Ao cimo da rua onde vivo existe uma casa emparedada, onde me recordo ter funcionado uma padaria. Há uns tempos alguém pintou, e muito bem, uns corações vermelhos no cimento que tapa as janelas. Talvez sejam um comentário cínico à quantidade de habitações devolutas aqui na zona, ou porventura uma observação sobre número de likes e de outros coraçõezinhos digitais conquistados pela exploração pornográfica do abandono. Ou, uma ideia radical: talvez apenas sejam corações vermelhos e bonitos.

Sendo sensível à estética do abandono da pedra, do tijolo, do cimento e da telha (e quiçá com um lascivo vislumbre de azulejo), o que faz de mim um desses pornógrafos do abandono urbano, fotografei os tais stencils. Hoje já não o faria, pois julgo que estou muito perto do meu limite para o fetichismo da ruína: por um lado aborrecido, por outro mais sensível à mensagem que este passa: “Venha fazer um tour à Detroit da Europa! Depois de anoitecer pode provar as melhores torradas, bifanas e palmiéres do mundo em cafés gourmet onde raramente vou porque as pessoas com quem me encontraria lá tiveram que emigrar!”, & etc.

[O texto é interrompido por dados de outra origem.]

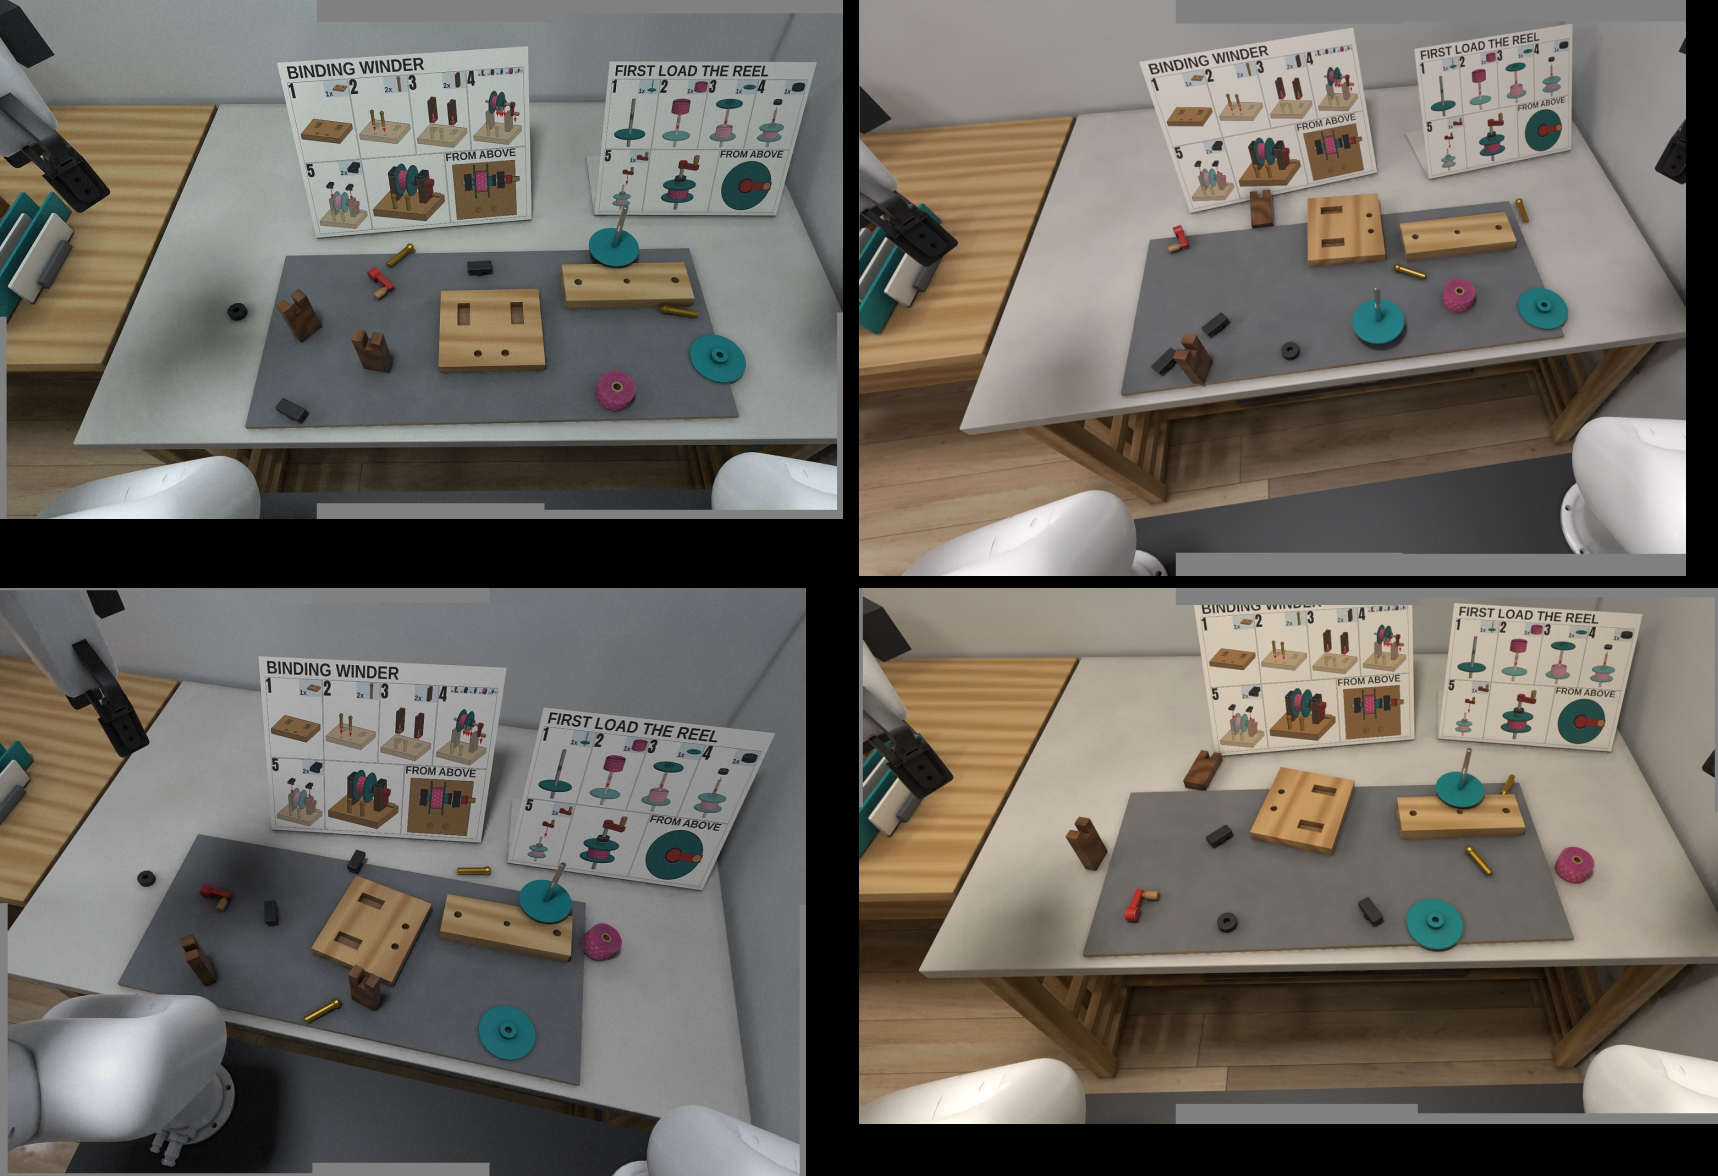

Seja como for, às 12:32 do dia 8 de Março de 2014 não tinha estas ideias presentes. Foi esse o momento em que tirei a seguinte foto, utilizando o VSCO Cam porque no que toca a software de telemóvel sou claramente um hipster.

coracoezinhos

Como tenho as minhas aplicações e redes sociais interligadas através de uma complexa pichelaria, devo ter recebido a esperada meia-dúzia de coraçõezinhos no Instagram e de polegarzinhos erectos no Facebook. Esqueci a foto, ainda que continue a passar junto dos corações stencil quase diariamente.

Até ontem, Dia dos Namorados. A meio da tarde o meu telemóvel começa a receber toda uma torrente de amor na forma de notificações incessantes e que rapidamente começam a levar a bateria à exaustão. A foto que eu havia esquecido fora escolhida como ilustração de S. Valentim por alguém no marketing da VSCO Cam e um link para a minha conta no Instagram seria a minha única remuneração. Foram-me enviados dezenas e depois centenas de coraçõezinhos anónimos.

A torrente de notificações que recebi via Instagram no espaço de alguns minutos talvez represente o somatório de três minutos de apreço por uma humanidade anónima, mas ainda assim foram centenas de coraçõezinhos dirigidos no Dia dos Namorados a uma imagem que considero um comentário cínico sobre o abandono — sendo a ironia ainda maior uma vez que o fotógrafo em questão tem sido bastante inábil e algo desafortunado no que toca a assuntos do coração.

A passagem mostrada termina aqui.